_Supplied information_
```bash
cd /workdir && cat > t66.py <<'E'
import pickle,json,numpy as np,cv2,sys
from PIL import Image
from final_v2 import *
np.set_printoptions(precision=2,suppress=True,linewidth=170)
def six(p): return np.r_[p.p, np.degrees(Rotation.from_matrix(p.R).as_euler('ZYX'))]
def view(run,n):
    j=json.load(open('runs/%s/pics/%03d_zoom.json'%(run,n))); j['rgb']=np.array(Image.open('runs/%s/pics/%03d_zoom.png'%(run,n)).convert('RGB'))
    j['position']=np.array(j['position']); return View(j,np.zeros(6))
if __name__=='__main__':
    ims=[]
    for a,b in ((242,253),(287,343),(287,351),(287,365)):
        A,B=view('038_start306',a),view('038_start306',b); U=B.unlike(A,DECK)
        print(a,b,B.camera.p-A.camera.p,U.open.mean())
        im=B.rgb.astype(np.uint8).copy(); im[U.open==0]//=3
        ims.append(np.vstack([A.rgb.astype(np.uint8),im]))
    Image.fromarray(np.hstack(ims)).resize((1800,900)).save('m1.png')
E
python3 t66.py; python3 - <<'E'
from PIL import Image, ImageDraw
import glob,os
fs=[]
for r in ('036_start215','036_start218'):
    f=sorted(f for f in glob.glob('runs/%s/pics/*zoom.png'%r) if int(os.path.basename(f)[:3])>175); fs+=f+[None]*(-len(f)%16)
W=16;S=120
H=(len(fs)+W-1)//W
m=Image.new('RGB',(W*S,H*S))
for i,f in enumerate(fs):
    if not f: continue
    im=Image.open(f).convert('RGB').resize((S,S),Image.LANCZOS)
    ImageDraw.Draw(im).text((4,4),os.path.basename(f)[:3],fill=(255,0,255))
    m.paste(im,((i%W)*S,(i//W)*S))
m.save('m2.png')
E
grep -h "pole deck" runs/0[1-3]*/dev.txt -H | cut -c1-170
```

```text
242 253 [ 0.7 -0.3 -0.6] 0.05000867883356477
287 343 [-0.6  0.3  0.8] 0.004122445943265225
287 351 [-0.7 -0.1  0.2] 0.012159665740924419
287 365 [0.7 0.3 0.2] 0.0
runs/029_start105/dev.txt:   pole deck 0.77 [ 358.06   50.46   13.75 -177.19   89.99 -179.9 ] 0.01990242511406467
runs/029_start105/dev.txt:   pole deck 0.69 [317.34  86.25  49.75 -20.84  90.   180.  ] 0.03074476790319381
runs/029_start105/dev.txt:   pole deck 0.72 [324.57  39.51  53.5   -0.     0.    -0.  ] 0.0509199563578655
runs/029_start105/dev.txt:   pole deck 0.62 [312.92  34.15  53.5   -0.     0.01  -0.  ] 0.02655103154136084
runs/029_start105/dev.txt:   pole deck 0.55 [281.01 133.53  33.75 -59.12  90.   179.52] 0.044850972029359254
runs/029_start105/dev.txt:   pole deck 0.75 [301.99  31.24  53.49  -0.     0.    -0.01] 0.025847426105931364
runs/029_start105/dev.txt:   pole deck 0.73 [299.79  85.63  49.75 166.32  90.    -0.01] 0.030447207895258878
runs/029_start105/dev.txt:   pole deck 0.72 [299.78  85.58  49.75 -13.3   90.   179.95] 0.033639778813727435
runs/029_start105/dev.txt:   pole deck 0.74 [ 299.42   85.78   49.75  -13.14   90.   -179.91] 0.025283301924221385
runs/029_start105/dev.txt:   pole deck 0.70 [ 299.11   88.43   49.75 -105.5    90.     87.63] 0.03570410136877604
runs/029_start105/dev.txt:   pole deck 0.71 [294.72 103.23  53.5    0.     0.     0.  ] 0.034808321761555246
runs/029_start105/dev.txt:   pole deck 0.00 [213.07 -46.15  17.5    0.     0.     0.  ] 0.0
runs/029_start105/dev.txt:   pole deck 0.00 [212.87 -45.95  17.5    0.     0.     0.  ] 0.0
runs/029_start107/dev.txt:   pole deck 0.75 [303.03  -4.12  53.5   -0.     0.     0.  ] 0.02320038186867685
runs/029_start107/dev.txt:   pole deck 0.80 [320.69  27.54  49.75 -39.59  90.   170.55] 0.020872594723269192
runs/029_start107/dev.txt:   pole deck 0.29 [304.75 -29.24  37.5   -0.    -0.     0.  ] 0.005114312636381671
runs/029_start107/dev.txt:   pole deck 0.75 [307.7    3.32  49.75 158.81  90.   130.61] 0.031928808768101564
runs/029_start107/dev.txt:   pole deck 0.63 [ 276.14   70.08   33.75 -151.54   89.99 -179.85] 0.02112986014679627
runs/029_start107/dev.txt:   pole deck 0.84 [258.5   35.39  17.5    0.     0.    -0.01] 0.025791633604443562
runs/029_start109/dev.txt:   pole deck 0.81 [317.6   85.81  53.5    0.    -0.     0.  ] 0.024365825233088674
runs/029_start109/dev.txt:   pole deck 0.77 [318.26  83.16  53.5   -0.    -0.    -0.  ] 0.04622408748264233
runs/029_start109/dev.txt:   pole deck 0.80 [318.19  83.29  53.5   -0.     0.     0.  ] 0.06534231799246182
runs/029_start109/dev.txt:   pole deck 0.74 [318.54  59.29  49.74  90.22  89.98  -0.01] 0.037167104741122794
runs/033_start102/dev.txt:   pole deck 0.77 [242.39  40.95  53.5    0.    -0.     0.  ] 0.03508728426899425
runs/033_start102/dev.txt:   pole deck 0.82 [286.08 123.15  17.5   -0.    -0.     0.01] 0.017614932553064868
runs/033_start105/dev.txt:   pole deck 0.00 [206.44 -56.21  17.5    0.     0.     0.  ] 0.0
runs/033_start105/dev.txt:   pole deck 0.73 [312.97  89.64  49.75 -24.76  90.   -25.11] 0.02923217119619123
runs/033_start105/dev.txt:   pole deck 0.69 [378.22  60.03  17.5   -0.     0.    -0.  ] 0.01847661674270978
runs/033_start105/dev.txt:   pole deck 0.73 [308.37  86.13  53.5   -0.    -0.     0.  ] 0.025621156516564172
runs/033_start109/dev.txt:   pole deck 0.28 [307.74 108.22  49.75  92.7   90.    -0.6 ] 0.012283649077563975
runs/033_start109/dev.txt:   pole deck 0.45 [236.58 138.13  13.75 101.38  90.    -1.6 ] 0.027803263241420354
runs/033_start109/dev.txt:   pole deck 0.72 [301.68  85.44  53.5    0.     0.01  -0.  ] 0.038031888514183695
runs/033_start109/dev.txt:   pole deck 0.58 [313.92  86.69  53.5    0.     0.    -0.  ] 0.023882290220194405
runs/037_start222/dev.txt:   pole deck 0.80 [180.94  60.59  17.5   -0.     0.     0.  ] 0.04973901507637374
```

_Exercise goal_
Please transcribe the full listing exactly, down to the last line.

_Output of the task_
```bash
cd /workdir && cat > t66.py <<'E'
import pickle,json,numpy as np,cv2,sys
from PIL import Image
from final_v2 import *
np.set_printoptions(precision=2,suppress=True,linewidth=170)
def six(p): return np.r_[p.p, np.degrees(Rotation.from_matrix(p.R).as_euler('ZYX'))]
def view(run,n):
    j=json.load(open('runs/%s/pics/%03d_zoom.json'%(run,n))); j['rgb']=np.array(Image.open('runs/%s/pics/%03d_zoom.png'%(run,n)).convert('RGB'))
    j['position']=np.array(j['position']); return View(j,np.zeros(6))
if __name__=='__main__':
    ims=[]
    for a,b in ((242,253),(287,343),(287,351),(287,365)):
        A,B=view('038_start306',a),view('038_start306',b); U=B.unlike(A,DECK)
        print(a,b,B.camera.p-A.camera.p,U.open.mean())
        im=B.rgb.astype(np.uint8).copy(); im[U.open==0]//=3
        ims.append(np.vstack([A.rgb.astype(np.uint8),im]))
    Image.fromarray(np.hstack(ims)).resize((1800,900)).save('m1.png')
E
python3 t66.py; python3 - <<'E'
from PIL import Image, ImageDraw
import glob,os
fs=[]
for r in ('036_start215','036_start218'):
    f=sorted(f for f in glob.glob('runs/%s/pics/*zoom.png'%r) if int(os.path.basename(f)[:3])>175); fs+=f+[None]*(-len(f)%16)
W=16;S=120
H=(len(fs)+W-1)//W
m=Image.new('RGB',(W*S,H*S))
for i,f in enumerate(fs):
    if not f: continue
    im=Image.open(f).convert('RGB').resize((S,S),Image.LANCZOS)
    ImageDraw.Draw(im).text((4,4),os.path.basename(f)[:3],fill=(255,0,255))
    m.paste(im,((i%W)*S,(i//W)*S))
m.save('m2.png')
E
grep -h "pole deck" runs/0[1-3]*/dev.txt -H | cut -c1-170
```

```text
242 253 [ 0.7 -0.3 -0.6] 0.05000867883356477
287 343 [-0.6  0.3  0.8] 0.004122445943265225
287 351 [-0.7 -0.1  0.2] 0.012159665740924419
287 365 [0.7 0.3 0.2] 0.0
runs/029_start105/dev.txt:   pole deck 0.77 [ 358.06   50.46   13.75 -177.19   89.99 -179.9 ] 0.01990242511406467
runs/029_start105/dev.txt:   pole deck 0.69 [317.34  86.25  49.75 -20.84  90.   180.  ] 0.03074476790319381
runs/029_start105/dev.txt:   pole deck 0.72 [324.57  39.51  53.5   -0.     0.    -0.  ] 0.0509199563578655
runs/029_start105/dev.txt:   pole deck 0.62 [312.92  34.15  53.5   -0.     0.01  -0.  ] 0.02655103154136084
runs/029_start105/dev.txt:   pole deck 0.55 [281.01 133.53  33.75 -59.12  90.   179.52] 0.044850972029359254
runs/029_start105/dev.txt:   pole deck 0.75 [301.99  31.24  53.49  -0.     0.    -0.01] 0.025847426105931364
runs/029_start105/dev.txt:   pole deck 0.73 [299.79  85.63  49.75 166.32  90.    -0.01] 0.030447207895258878
runs/029_start105/dev.txt:   pole deck 0.72 [299.78  85.58  49.75 -13.3   90.   179.95] 0.033639778813727435
runs/029_start105/dev.txt:   pole deck 0.74 [ 299.42   85.78   49.75  -13.14   90.   -179.91] 0.025283301924221385
runs/029_start105/dev.txt:   pole deck 0.70 [ 299.11   88.43   49.75 -105.5    90.     87.63] 0.03570410136877604
runs/029_start105/dev.txt:   pole deck 0.71 [294.72 103.23  53.5    0.     0.     0.  ] 0.034808321761555246
runs/029_start105/dev.txt:   pole deck 0.00 [213.07 -46.15  17.5    0.     0.     0.  ] 0.0
runs/029_start105/dev.txt:   pole deck 0.00 [212.87 -45.95  17.5    0.     0.     0.  ] 0.0
runs/029_start107/dev.txt:   pole deck 0.75 [303.03  -4.12  53.5   -0.     0.     0.  ] 0.02320038186867685
runs/029_start107/dev.txt:   pole deck 0.80 [320.69  27.54  49.75 -39.59  90.   170.55] 0.020872594723269192
runs/029_start107/dev.txt:   pole deck 0.29 [304.75 -29.24  37.5   -0.    -0.     0.  ] 0.005114312636381671
runs/029_start107/dev.txt:   pole deck 0.75 [307.7    3.32  49.75 158.81  90.   130.61] 0.031928808768101564
runs/029_start107/dev.txt:   pole deck 0.63 [ 276.14   70.08   33.75 -151.54   89.99 -179.85] 0.02112986014679627
runs/029_start107/dev.txt:   pole deck 0.84 [258.5   35.39  17.5    0.     0.    -0.01] 0.025791633604443562
runs/029_start109/dev.txt:   pole deck 0.81 [317.6   85.81  53.5    0.    -0.     0.  ] 0.024365825233088674
runs/029_start109/dev.txt:   pole deck 0.77 [318.26  83.16  53.5   -0.    -0.    -0.  ] 0.04622408748264233
runs/029_start109/dev.txt:   pole deck 0.80 [318.19  83.29  53.5   -0.     0.     0.  ] 0.06534231799246182
runs/029_start109/dev.txt:   pole deck 0.74 [318.54  59.29  49.74  90.22  89.98  -0.01] 0.037167104741122794
runs/033_start102/dev.txt:   pole deck 0.77 [242.39  40.95  53.5    0.    -0.     0.  ] 0.03508728426899425
runs/033_start102/dev.txt:   pole deck 0.82 [286.08 123.15  17.5   -0.    -0.     0.01] 0.017614932553064868
runs/033_start105/dev.txt:   pole deck 0.00 [206.44 -56.21  17.5    0.     0.     0.  ] 0.0
runs/033_start105/dev.txt:   pole deck 0.73 [312.97  89.64  49.75 -24.76  90.   -25.11] 0.02923217119619123
runs/033_start105/dev.txt:   pole deck 0.69 [378.22  60.03  17.5   -0.     0.    -0.  ] 0.01847661674270978
runs/033_start105/dev.txt:   pole deck 0.73 [308.37  86.13  53.5   -0.    -0.     0.  ] 0.025621156516564172
runs/033_start109/dev.txt:   pole deck 0.28 [307.74 108.22  49.75  92.7   90.    -0.6 ] 0.012283649077563975
runs/033_start109/dev.txt:   pole deck 0.45 [236.58 138.13  13.75 101.38  90.    -1.6 ] 0.027803263241420354
runs/033_start109/dev.txt:   pole deck 0.72 [301.68  85.44  53.5    0.     0.01  -0.  ] 0.038031888514183695
runs/033_start109/dev.txt:   pole deck 0.58 [313.92  86.69  53.5    0.     0.    -0.  ] 0.023882290220194405
runs/037_start222/dev.txt:   pole deck 0.80 [180.94  60.59  17.5   -0.     0.     0.  ] 0.04973901507637374
```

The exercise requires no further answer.